Methods
Maternal and neonatal de-identified data was obtained from the South Carolina Department of Health and Environmental Control (DHEC) for all known HIV-infected women delivering in South Carolina from 2004-2014. Statistical analysis was performed using SAS 9.4 (Cary, NC). We compared maternal HIV RNA viral load,CD4 cell counts and pregnancy outcomes between women with PHIV versus nPHIV women. Continuous variables were compared with Student’s t-test and Wilcoxon Rank Sum Tests. Categorical variables were compared using χ2 test and Fisher’s exact test.
Results
We identified 26 mothers with PHIV and 859 mother with nPHIV. PHIV mothers were more likely to have been diagnosed with HIV in a state other than South Carolina (19% vs 7%, p= 0.03) and use combination anti-retroviral therapy (cART) containing a protease inhibitor (85% vs 44%, p<0.0001) or alternative ART, including integrase inhibitors, CCR5 receptor antagonists, and fusion inhibitors (15% vs 2%, p=0.004). PHIV were less likely to have antepartum cART that included AZT (38% vs 74%, p< 0.0001), deliver preterm (<37 weeks gestation) (4% vs 23%, p=0.03), and deliver a low birthweight (< 2500 grams) infant (8% vs 27%, p=0.02). PHIV women had no cases of neonatal death (0 vs 2%, p=1.0), twin delivery (0 vs 4%, p=0.6), nor perinatal HIV transmission to their infants (0 vs 1%, p=1.0).
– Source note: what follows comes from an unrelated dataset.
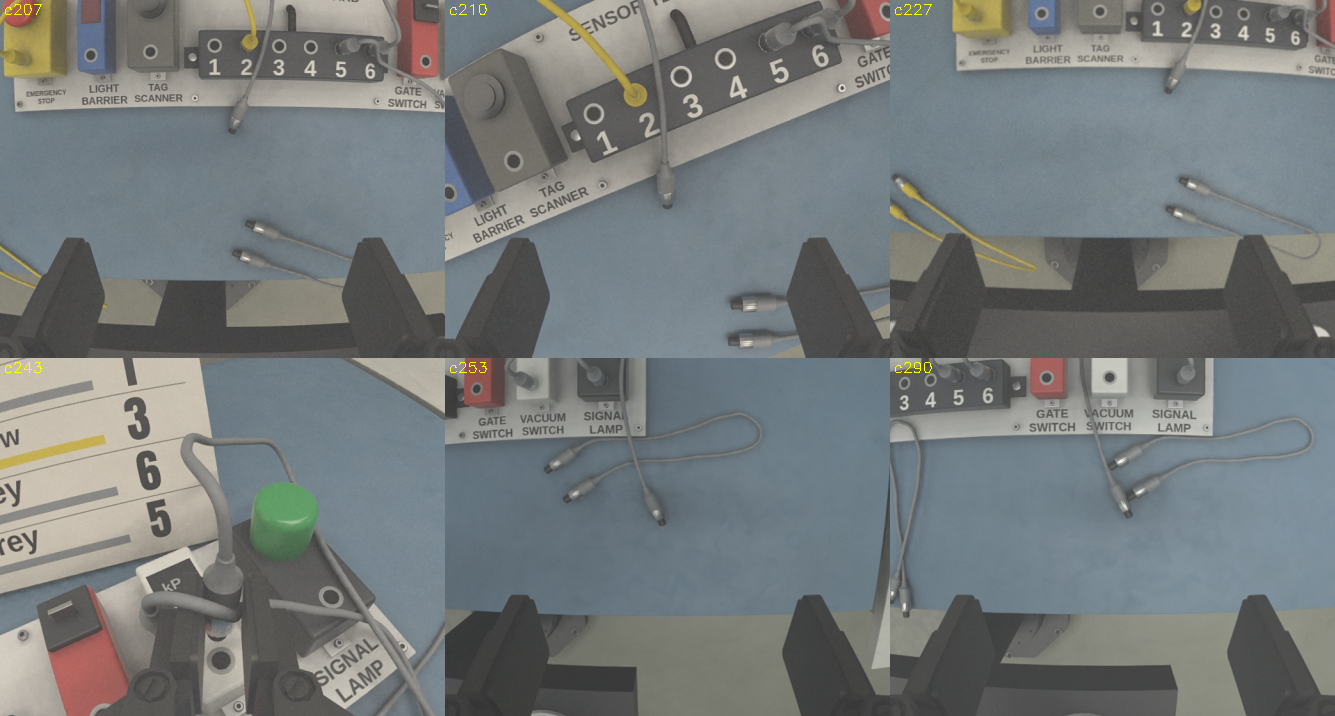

PHIV and nPHIV women had similar rates of HIV RNA viral load > 1000 copies prior to delivery (13% vs 20%, p=0.6) and undetectable HIV RNA viral load prior to delivery (44% vs 40%, p=0.7). Rates of cesarean delivery were similar between groups (56% vs 54%, p=0.8). The prevalence of HIV/AIDS (CD4 cell count < 200 cells/mm3) was similar in PHIV and nPHIV women (65% vs 49%, p=0.09).